World J Gastroenterol. 2011 Feb 14;17(6):691-6. doi: 10.3748/wjg.v17.i6.691.
Endoscopic ultrasound (EUS) has recently evolved through technological improvement of equipment, with a major clinical impact in digestive and mediastinal diseases. State-of-the-art EUS equipment now includes real-time sono-elastography, which might be useful for a better characterization of lesions and increased accuracy of differential diagnosis (for e.g. lymph nodes or focal pancreatic lesions). Contrast-enhanced EUS imaging is also available, and is already being used for the differential diagnosis of focal pancreatic masses. The recent development of low mechanical index contrast harmonic EUS imaging offers hope for improved diagnosis, staging and monitoring of anti-angiogenic treatment. Tridimensional EUS (3D-EUS) techniques can be applied to enhance the spatial understanding of EUS anatomy, especially for improved staging of tumors, obtained through a better assessment of the relationship with major surrounding vessels. Despite the progress gained through all these imaging techniques, they cannot replace cytological or histological diagnosis. However, real-time optical histological diagnosis can be achieved through the use of single-fiber confocal laser endomicroscopy techniques placed under real-time EUS-guidance through a 22G needle. Last, but not least, EUS-assisted natural orifice transluminal endoscopic surgery (NOTES) procedures offer a whole new area of imaging applications, used either for combination of NOTES peritoneoscopy and intraperitoneal EUS, but also for access of retroperitoneal organs through posterior EUS guidance.

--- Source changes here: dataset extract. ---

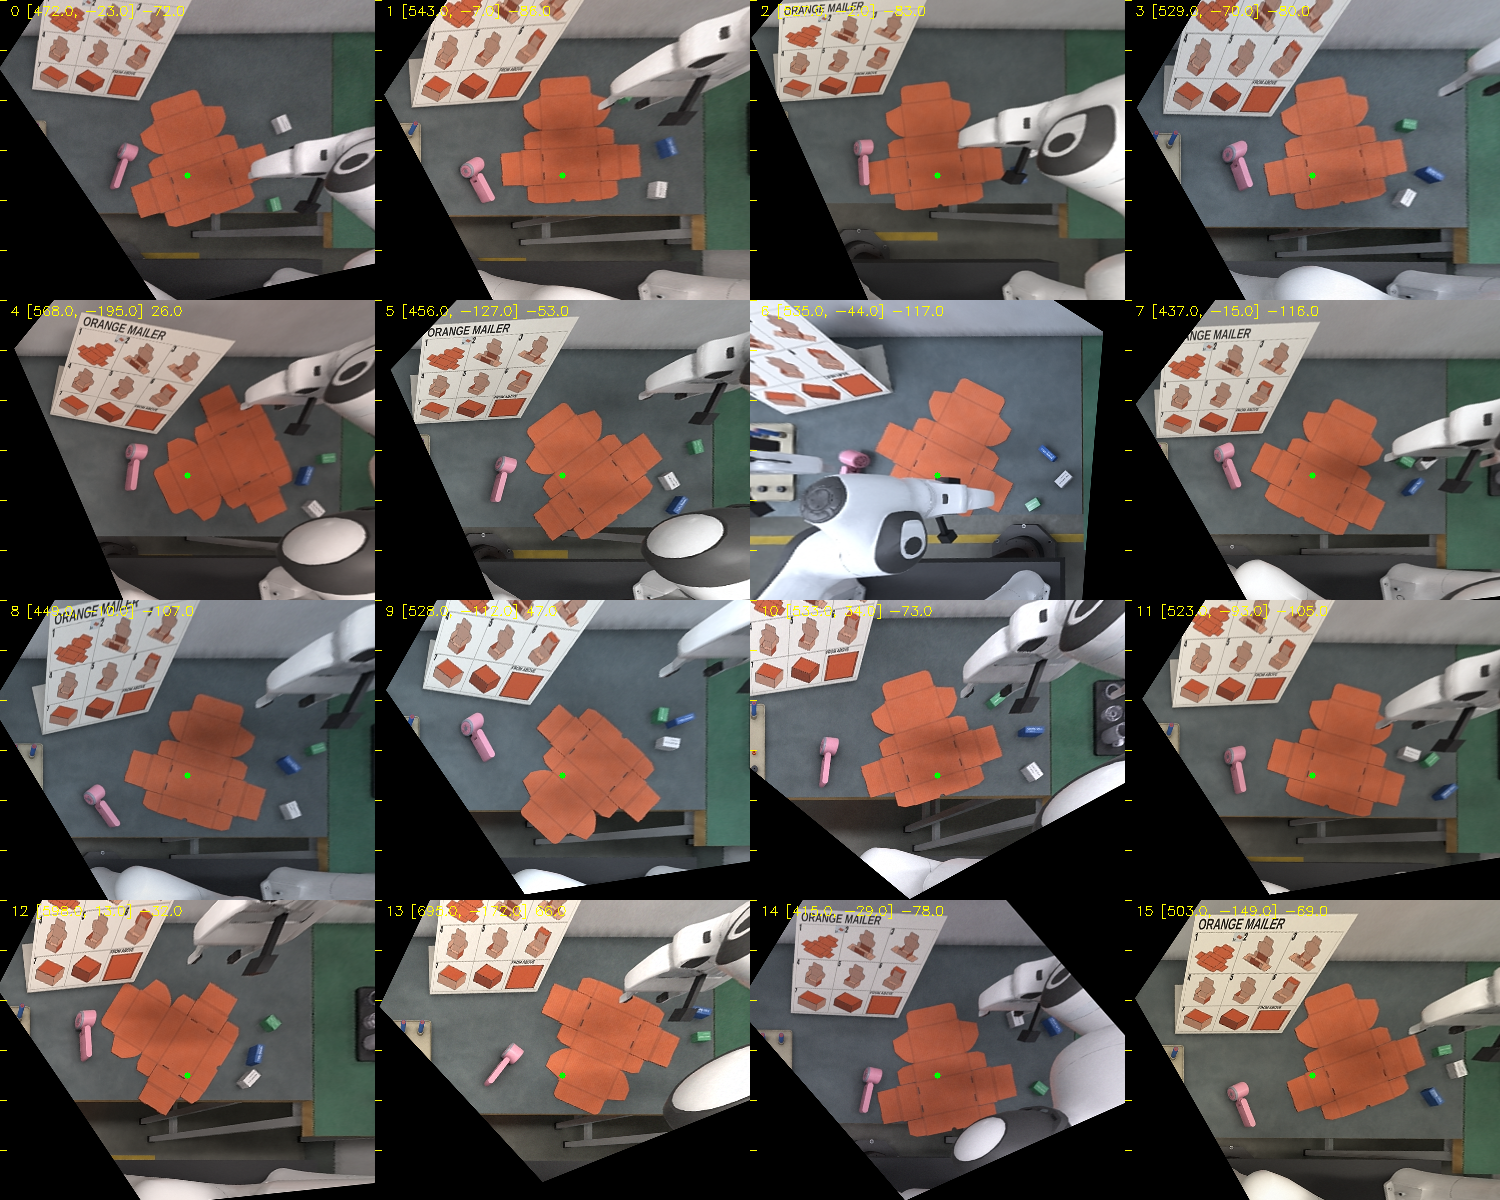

内镜超声(EUS)最近通过设备技术的改进得到了发展,对消化系统和纵隔疾病的临床诊断具有重要影响。目前最先进的 EUS 设备现在包括实时声弹性成像,这可能有助于更好地对病变进行特征描述,提高鉴别诊断的准确性(例如,对淋巴结或局灶性胰腺病变)。对比增强的 EUS 成像也已投入使用,用于局灶性胰腺肿块的鉴别诊断。最近开发的低机械指数对比谐波 EUS 成像有望改善诊断、分期和对抗血管生成治疗的监测。三维 EUS(3D-EUS)技术可用于增强 EUS 解剖结构的空间理解,特别是通过更好地评估与主要周围血管的关系,提高肿瘤的分期。尽管所有这些成像技术都取得了进展,但它们不能替代细胞学或组织学诊断。然而,通过使用实时 EUS 引导下的 22G 针放置的单纤维共聚焦激光内窥显微镜技术,可以实现实时光学组织学诊断。最后但同样重要的是,EUS 辅助的自然腔道内镜外科(NOTES)手术为成像应用提供了一个全新的领域,用于NOTES 经皮腹腔镜检查和腹腔内 EUS 的联合,也用于通过后 EUS 引导进入腹膜后器官。